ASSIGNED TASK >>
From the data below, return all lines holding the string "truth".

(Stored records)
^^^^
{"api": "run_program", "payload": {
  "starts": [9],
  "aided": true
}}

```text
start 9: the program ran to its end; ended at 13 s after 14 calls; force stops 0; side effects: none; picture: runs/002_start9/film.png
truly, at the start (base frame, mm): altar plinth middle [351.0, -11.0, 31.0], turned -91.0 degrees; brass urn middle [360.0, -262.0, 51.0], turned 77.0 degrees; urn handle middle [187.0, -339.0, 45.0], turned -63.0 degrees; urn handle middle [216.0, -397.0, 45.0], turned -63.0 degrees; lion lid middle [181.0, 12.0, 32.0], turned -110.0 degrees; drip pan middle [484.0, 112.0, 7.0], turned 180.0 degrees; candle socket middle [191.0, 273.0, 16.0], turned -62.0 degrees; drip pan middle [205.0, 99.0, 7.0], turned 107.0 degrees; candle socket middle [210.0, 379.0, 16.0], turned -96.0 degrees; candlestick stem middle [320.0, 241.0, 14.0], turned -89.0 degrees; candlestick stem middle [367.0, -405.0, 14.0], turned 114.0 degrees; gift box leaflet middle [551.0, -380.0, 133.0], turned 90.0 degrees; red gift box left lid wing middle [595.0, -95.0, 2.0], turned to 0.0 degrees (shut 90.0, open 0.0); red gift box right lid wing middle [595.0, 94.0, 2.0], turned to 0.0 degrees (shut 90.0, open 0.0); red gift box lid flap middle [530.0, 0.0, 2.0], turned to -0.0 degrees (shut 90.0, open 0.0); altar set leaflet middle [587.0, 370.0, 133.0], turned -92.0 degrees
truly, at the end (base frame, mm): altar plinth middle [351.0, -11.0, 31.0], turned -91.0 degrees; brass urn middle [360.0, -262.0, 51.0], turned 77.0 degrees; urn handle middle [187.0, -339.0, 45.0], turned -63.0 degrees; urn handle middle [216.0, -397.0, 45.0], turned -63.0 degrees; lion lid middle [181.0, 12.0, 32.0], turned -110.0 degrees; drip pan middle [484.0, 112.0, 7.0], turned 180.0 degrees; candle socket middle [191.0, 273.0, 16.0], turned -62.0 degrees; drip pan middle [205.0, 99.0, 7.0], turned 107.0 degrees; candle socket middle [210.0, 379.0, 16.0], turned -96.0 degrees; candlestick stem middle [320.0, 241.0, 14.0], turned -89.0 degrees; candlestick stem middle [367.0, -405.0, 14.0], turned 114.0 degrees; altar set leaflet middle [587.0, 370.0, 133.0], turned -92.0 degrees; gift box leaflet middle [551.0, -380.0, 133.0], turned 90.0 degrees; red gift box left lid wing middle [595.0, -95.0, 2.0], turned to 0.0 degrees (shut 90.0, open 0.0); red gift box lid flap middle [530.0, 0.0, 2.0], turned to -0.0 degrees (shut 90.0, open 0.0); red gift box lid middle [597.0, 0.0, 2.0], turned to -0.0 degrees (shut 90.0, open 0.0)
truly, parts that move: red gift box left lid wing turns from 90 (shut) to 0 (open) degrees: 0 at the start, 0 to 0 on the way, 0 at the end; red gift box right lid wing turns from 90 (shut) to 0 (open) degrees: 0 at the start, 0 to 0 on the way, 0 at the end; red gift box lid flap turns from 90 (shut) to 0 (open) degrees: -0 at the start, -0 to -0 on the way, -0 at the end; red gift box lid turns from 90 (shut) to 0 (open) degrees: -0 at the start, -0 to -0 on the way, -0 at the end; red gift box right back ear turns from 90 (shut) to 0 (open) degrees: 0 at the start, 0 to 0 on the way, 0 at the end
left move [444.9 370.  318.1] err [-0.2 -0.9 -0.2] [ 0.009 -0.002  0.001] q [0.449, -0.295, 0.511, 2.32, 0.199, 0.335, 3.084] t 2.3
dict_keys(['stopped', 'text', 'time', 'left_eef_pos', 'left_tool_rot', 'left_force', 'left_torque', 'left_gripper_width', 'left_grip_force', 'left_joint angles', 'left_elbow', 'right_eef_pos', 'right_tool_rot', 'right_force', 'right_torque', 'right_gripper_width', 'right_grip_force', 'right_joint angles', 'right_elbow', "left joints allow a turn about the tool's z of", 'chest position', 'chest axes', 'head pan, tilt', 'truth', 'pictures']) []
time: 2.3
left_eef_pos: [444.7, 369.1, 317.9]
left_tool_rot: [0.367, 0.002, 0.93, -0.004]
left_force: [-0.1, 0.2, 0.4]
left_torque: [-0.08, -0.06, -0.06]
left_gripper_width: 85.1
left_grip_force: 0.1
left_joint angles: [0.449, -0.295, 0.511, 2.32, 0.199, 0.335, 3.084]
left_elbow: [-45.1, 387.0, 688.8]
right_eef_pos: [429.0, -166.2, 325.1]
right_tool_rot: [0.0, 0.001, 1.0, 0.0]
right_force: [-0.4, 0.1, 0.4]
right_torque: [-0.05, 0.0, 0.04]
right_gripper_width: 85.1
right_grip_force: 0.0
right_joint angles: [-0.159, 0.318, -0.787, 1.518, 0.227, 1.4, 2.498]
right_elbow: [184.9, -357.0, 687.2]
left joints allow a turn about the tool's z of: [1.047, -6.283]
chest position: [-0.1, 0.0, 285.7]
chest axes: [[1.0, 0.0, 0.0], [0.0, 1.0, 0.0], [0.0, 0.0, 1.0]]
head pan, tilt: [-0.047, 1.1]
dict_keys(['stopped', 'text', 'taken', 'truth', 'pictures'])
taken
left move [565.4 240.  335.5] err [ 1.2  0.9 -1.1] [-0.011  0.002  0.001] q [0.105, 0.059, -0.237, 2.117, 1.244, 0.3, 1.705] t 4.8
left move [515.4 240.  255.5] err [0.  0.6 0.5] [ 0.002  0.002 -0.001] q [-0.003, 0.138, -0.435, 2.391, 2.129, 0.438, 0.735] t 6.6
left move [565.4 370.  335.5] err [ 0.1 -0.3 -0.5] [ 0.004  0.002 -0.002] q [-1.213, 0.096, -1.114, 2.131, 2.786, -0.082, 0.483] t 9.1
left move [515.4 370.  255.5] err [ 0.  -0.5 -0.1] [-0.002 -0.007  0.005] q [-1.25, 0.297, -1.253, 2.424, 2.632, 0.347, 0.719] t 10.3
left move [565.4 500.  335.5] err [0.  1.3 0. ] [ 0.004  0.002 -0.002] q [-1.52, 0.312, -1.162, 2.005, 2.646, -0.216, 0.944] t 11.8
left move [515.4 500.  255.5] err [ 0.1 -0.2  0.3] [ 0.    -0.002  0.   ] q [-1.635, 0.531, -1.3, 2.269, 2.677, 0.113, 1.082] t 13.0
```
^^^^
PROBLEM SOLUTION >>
dict_keys(['stopped', 'text', 'time', 'left_eef_pos', 'left_tool_rot', 'left_force', 'left_torque', 'left_gripper_width', 'left_grip_force', 'left_joint angles', 'left_elbow', 'right_eef_pos', 'right_tool_rot', 'right_force', 'right_torque', 'right_gripper_width', 'right_grip_force', 'right_joint angles', 'right_elbow', "left joints allow a turn about the tool's z of", 'chest position', 'chest axes', 'head pan, tilt', 'truth', 'pictures']) []
dict_keys(['stopped', 'text', 'taken', 'truth', 'pictures'])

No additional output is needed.